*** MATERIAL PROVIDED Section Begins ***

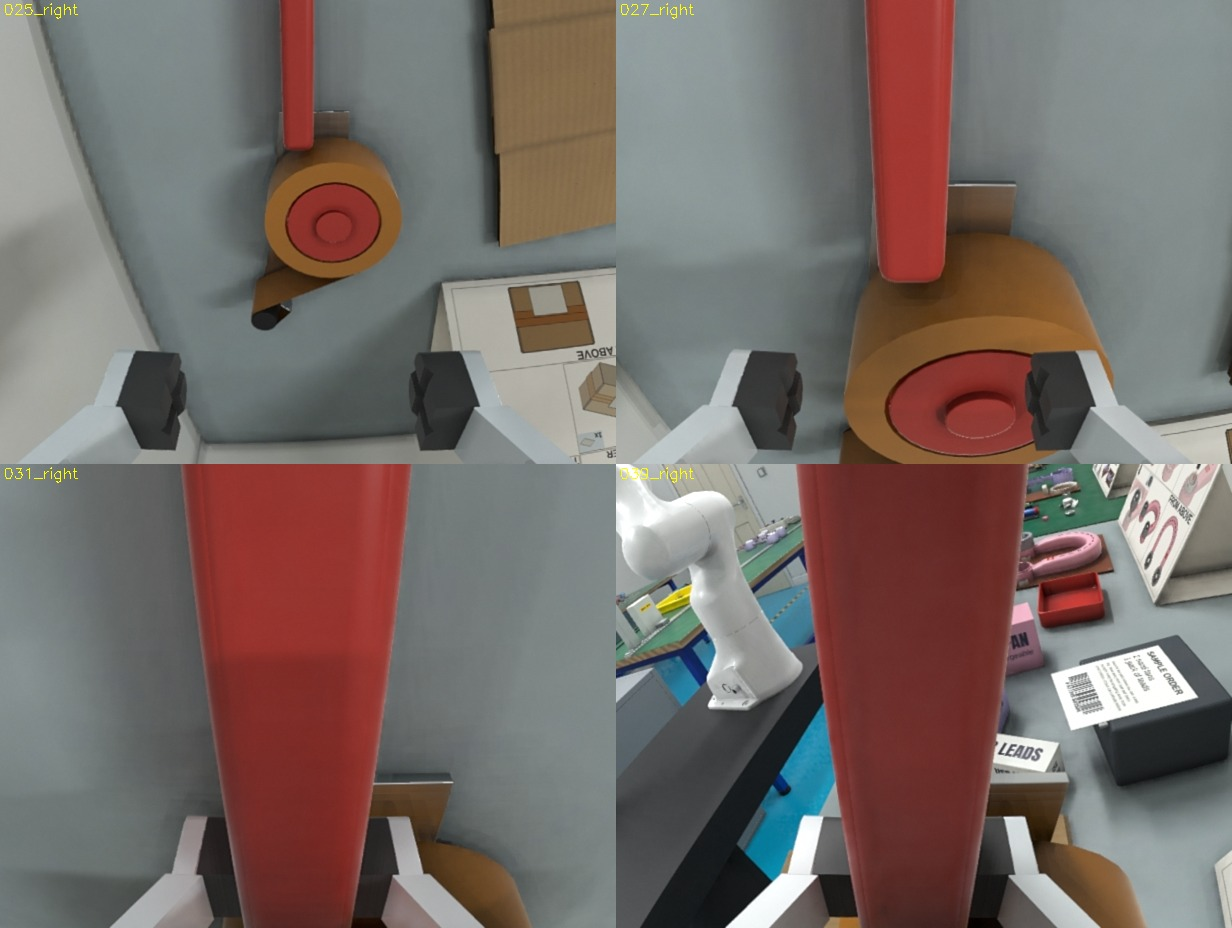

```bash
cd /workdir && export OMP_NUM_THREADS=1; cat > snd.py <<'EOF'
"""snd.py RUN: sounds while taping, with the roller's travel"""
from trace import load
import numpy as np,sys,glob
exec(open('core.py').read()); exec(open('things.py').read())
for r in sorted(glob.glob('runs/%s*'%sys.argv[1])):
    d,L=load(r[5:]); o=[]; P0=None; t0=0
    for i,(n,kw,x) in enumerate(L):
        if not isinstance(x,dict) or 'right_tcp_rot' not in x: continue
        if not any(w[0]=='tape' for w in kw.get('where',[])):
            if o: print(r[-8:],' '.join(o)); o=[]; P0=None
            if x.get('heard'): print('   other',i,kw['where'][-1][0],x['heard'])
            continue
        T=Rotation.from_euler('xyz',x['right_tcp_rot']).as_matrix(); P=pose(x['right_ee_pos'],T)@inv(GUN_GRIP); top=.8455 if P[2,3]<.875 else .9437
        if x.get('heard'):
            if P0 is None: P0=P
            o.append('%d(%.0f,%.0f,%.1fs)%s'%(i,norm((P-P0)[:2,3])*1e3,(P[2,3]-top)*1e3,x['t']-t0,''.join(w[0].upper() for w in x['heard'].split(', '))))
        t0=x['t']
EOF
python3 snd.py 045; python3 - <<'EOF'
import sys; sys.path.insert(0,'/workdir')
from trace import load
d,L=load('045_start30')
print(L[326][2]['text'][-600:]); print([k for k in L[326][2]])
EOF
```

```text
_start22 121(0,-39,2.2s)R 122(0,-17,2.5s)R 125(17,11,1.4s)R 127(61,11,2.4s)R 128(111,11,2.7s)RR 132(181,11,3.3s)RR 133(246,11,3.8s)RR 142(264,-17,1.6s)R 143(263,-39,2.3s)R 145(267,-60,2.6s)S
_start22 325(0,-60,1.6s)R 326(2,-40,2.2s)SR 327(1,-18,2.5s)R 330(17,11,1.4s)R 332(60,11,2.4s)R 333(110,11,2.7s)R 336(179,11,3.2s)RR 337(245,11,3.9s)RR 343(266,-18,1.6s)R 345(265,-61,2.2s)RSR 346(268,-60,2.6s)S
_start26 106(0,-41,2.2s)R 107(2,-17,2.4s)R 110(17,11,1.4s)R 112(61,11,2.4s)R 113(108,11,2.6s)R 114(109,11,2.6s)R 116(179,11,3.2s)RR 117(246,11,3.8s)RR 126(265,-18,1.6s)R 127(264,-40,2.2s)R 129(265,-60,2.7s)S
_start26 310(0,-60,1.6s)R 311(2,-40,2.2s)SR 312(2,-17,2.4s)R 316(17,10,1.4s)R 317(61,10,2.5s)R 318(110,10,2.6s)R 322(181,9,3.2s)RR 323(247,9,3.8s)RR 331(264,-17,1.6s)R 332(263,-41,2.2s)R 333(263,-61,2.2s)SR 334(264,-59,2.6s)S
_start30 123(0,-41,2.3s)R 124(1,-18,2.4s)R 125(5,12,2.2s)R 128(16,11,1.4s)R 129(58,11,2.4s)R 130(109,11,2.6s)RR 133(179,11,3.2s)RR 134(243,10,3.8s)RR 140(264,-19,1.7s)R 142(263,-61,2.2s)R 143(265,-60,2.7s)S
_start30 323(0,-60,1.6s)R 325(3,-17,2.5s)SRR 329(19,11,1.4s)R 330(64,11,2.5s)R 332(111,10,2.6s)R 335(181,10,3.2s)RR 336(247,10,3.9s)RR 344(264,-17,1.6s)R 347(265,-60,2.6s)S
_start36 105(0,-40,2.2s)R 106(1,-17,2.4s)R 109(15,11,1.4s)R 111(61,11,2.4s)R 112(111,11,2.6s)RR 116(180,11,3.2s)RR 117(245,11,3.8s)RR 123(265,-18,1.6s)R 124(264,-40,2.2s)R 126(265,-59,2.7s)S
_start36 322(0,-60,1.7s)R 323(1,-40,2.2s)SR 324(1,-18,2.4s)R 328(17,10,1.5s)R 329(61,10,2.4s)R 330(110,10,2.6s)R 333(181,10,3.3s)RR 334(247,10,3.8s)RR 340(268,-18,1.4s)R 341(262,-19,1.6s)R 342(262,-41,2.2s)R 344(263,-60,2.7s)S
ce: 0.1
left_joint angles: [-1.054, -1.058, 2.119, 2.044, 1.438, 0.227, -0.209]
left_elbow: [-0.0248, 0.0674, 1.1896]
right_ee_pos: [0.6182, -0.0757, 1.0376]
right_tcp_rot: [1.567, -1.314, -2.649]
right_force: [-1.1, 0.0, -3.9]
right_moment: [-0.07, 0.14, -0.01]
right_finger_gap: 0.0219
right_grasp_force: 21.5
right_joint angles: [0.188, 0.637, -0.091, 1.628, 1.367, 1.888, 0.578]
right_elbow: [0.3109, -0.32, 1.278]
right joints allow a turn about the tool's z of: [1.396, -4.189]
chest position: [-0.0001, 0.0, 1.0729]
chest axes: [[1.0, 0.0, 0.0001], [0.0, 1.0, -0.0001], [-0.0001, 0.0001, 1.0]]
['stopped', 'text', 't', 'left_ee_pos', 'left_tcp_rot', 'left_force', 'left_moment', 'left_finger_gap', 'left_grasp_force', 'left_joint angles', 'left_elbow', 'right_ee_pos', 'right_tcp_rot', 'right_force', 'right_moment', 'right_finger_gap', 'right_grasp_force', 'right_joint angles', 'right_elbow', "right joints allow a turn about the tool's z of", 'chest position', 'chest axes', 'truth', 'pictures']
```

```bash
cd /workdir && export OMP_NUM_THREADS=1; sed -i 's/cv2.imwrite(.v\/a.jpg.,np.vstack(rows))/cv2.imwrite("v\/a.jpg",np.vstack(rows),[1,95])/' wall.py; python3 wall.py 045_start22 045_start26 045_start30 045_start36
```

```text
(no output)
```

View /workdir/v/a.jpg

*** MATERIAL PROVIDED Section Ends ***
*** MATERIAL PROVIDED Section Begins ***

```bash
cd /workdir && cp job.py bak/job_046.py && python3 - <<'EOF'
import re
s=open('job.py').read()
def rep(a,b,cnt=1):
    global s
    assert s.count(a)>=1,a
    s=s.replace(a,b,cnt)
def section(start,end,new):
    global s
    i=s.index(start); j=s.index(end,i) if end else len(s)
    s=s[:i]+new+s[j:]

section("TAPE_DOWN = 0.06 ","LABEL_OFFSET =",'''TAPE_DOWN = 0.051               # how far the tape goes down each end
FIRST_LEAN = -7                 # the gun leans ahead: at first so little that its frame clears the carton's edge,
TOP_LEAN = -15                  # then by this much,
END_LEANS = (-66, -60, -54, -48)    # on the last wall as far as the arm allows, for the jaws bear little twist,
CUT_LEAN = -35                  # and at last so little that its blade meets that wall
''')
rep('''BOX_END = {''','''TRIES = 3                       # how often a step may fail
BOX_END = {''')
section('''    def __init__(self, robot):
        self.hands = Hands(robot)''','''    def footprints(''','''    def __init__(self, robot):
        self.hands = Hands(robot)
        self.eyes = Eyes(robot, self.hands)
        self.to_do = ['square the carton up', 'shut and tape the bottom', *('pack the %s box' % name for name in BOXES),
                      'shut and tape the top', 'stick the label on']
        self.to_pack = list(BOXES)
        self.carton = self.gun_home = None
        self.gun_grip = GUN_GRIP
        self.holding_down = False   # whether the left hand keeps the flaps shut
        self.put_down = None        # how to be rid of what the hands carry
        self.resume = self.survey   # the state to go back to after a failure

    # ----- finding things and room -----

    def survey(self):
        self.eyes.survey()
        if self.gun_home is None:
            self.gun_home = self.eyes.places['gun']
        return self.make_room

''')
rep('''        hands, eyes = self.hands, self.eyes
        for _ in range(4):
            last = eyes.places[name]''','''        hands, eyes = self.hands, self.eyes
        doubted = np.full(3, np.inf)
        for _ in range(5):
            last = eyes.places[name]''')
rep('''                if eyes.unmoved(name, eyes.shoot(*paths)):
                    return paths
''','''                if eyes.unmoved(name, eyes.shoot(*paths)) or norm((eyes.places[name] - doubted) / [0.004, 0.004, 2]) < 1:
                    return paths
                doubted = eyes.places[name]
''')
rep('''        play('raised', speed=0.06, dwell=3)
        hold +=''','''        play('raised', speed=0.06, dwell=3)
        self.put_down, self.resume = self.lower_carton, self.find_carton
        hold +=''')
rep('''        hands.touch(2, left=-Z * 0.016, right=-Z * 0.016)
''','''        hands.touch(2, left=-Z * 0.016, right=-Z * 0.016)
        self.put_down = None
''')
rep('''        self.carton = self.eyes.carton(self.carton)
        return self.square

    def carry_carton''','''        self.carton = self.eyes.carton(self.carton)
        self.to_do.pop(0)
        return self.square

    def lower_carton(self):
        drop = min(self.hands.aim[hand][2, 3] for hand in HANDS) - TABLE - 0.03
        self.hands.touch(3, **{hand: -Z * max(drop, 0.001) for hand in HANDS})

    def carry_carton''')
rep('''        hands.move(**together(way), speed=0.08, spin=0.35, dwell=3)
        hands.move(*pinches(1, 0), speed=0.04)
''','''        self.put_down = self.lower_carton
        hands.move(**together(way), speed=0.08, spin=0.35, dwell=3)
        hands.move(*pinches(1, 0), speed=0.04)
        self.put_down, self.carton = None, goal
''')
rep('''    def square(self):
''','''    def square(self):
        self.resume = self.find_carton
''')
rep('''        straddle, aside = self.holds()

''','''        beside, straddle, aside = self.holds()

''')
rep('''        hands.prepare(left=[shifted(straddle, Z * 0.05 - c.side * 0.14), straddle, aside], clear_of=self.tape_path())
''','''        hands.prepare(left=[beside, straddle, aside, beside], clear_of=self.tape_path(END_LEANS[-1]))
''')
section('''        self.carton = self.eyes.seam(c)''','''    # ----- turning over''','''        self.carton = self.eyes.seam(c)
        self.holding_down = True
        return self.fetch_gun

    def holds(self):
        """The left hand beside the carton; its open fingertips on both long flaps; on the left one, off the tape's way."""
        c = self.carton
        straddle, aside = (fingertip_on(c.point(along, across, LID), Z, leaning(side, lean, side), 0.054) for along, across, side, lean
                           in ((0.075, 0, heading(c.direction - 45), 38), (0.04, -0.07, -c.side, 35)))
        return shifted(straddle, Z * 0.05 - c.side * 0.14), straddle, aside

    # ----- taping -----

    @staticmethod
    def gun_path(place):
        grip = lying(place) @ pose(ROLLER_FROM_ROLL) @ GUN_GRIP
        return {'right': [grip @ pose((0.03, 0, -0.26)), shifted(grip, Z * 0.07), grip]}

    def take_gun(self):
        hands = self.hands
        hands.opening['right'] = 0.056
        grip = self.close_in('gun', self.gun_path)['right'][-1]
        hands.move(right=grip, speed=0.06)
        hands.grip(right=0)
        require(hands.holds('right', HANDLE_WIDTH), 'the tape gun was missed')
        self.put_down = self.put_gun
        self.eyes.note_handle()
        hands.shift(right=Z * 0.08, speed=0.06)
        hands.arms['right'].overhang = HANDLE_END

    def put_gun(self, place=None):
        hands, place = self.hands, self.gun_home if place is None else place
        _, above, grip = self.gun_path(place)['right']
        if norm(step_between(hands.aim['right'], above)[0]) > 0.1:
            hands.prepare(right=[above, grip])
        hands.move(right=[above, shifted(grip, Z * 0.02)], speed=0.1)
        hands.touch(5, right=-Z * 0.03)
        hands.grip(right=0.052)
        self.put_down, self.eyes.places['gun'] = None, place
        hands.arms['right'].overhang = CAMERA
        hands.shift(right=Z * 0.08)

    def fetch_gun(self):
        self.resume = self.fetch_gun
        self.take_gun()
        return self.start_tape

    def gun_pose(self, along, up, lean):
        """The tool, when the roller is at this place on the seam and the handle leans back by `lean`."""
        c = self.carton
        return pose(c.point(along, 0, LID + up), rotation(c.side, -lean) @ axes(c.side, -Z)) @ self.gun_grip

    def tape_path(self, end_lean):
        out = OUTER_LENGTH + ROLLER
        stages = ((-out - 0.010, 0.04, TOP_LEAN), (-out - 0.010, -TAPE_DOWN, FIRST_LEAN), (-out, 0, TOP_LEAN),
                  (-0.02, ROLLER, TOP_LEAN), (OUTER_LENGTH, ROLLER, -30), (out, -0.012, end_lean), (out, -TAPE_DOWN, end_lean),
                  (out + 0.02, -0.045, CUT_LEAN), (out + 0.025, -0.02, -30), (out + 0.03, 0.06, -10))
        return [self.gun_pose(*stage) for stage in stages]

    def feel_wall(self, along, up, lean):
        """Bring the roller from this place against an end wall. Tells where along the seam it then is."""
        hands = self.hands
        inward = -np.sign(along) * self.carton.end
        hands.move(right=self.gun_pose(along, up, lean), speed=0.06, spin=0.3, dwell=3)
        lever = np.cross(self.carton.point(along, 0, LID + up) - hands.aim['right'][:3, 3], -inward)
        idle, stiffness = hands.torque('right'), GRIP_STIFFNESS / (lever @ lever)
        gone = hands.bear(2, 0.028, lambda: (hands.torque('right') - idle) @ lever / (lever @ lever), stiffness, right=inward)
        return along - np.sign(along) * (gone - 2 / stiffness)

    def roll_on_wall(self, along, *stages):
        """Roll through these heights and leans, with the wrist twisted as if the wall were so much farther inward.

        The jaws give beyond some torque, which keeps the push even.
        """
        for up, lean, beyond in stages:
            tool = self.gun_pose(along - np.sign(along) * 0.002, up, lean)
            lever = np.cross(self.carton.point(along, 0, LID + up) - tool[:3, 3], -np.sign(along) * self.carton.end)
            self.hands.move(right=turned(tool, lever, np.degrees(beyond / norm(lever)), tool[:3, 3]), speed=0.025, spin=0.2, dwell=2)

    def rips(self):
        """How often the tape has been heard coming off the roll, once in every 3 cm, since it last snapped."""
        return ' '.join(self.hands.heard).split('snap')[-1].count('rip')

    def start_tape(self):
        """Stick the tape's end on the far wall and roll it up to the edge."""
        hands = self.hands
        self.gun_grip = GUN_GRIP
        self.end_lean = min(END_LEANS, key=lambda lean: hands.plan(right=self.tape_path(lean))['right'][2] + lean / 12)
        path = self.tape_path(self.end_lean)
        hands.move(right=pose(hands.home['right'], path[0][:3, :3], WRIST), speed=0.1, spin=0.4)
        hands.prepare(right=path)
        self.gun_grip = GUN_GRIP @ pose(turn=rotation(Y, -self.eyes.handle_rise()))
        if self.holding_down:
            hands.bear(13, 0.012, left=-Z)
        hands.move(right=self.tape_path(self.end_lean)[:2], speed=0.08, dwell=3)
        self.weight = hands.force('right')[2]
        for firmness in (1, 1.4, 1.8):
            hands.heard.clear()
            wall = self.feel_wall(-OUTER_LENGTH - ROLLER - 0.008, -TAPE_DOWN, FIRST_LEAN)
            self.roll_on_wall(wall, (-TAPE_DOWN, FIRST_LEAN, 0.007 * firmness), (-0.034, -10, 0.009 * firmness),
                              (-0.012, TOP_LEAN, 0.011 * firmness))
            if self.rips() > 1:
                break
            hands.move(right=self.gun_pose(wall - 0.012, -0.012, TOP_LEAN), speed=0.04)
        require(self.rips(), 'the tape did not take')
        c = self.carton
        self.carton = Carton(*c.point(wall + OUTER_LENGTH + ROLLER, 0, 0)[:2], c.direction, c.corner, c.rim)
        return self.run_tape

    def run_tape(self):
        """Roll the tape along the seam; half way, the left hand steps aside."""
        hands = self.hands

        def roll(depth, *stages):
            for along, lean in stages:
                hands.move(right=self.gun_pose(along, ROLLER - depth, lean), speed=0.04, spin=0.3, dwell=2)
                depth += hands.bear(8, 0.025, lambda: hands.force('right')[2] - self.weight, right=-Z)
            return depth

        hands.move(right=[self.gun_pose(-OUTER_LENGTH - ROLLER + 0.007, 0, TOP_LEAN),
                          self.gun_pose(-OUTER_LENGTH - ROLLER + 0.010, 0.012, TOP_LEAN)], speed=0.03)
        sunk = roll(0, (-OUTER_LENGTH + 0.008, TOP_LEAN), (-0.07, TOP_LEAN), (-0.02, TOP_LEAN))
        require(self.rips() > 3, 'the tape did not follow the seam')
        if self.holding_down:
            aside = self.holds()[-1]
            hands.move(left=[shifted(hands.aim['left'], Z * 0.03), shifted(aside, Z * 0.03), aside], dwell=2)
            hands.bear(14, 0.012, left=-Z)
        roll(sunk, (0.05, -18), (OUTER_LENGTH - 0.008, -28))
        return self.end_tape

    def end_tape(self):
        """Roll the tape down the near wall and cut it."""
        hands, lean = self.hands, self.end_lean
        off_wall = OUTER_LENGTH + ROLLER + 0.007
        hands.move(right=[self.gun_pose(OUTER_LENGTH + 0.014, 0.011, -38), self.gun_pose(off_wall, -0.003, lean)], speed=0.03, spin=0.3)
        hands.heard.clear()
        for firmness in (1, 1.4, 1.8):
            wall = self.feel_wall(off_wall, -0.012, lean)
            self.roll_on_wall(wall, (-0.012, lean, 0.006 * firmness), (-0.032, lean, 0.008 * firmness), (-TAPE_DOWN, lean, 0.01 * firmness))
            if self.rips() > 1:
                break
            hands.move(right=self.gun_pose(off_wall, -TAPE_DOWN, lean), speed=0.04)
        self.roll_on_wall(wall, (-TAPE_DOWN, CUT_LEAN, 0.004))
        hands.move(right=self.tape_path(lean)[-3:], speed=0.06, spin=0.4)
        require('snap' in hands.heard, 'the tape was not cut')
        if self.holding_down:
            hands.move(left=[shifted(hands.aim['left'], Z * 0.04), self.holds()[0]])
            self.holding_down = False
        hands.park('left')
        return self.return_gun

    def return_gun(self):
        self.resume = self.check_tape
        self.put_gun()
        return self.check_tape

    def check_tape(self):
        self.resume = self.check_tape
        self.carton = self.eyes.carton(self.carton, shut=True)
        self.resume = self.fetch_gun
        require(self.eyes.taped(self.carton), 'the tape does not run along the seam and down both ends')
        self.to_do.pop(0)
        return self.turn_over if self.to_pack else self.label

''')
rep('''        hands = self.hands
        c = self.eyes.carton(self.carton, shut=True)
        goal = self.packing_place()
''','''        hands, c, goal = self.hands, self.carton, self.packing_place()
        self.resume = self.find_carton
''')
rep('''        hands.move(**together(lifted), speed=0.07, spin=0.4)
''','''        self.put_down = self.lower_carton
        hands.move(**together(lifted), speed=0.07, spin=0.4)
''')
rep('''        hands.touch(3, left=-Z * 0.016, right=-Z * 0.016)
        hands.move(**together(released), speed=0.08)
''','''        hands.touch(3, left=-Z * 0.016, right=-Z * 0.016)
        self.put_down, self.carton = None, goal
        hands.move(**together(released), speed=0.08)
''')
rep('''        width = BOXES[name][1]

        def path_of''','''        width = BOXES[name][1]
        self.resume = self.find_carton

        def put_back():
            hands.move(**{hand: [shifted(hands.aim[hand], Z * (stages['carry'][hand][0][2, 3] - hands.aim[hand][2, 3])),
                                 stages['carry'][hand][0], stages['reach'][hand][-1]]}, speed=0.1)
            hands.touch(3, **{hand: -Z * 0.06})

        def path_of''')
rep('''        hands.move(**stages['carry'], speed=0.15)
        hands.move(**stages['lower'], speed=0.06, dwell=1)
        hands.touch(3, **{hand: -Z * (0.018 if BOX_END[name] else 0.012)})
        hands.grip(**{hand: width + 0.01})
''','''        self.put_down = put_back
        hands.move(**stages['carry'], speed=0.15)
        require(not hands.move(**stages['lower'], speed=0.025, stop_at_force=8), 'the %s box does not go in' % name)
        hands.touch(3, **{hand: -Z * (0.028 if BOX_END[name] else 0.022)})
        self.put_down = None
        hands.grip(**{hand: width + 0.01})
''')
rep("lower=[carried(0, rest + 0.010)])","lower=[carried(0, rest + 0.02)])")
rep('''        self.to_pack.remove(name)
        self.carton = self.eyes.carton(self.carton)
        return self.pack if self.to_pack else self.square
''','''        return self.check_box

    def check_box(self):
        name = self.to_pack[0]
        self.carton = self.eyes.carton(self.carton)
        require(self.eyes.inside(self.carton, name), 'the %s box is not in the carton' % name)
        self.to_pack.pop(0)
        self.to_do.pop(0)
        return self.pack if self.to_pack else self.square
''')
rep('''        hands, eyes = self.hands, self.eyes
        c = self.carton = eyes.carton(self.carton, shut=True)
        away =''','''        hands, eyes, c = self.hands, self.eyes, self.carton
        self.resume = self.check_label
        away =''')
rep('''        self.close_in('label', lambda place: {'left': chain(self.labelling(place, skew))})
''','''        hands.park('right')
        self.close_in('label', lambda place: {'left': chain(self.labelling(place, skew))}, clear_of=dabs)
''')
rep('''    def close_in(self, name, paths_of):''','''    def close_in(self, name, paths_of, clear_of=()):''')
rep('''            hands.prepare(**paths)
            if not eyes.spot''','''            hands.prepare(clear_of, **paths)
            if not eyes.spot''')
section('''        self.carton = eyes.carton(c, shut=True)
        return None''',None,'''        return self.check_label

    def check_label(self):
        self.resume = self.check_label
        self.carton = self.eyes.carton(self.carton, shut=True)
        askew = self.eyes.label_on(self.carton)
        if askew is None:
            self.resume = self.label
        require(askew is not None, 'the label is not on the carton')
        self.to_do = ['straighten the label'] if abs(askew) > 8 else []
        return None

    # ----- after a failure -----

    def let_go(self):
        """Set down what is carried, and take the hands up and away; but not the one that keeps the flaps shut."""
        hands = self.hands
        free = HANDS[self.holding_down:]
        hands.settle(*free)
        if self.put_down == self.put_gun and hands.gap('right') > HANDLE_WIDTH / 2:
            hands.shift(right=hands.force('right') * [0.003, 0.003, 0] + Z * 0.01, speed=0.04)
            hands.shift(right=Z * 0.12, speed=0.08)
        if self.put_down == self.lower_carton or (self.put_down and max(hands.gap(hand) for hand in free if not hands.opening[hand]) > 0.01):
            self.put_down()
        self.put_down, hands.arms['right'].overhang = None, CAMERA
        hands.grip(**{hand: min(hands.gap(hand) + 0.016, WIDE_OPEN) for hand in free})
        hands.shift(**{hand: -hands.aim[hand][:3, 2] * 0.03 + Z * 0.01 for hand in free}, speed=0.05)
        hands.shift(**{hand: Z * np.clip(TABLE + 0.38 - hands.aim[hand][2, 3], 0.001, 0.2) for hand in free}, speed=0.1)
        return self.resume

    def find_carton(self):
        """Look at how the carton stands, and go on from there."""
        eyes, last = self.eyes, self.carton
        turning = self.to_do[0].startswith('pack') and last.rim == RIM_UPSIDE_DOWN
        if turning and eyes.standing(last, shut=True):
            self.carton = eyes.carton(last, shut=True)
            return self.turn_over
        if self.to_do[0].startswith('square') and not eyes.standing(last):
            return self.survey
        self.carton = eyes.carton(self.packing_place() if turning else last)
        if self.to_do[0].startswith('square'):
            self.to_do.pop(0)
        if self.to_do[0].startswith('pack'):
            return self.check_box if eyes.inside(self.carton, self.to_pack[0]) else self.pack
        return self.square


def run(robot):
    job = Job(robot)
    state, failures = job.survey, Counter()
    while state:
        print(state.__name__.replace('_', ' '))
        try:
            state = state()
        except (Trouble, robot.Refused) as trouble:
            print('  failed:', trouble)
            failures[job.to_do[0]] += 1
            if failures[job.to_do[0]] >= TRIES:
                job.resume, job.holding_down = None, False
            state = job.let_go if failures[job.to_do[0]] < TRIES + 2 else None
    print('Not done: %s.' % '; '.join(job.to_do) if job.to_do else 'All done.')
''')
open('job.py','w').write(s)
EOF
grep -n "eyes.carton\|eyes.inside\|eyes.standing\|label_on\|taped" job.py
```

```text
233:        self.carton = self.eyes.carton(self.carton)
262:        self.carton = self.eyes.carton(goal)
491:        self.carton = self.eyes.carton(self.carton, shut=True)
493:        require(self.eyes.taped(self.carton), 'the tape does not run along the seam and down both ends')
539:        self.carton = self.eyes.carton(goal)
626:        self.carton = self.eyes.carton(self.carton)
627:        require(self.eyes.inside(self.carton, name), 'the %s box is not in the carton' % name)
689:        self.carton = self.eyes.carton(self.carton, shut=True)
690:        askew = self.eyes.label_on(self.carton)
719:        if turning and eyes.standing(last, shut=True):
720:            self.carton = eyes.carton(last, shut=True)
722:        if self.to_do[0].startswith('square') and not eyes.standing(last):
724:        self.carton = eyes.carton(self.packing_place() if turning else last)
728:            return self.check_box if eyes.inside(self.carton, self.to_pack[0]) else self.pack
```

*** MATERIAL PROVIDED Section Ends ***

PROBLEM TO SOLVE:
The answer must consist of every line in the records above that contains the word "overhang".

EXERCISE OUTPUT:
        hands.arms['right'].overhang = HANDLE_END
        hands.arms['right'].overhang = CAMERA
        self.put_down, hands.arms['right'].overhang = None, CAMERA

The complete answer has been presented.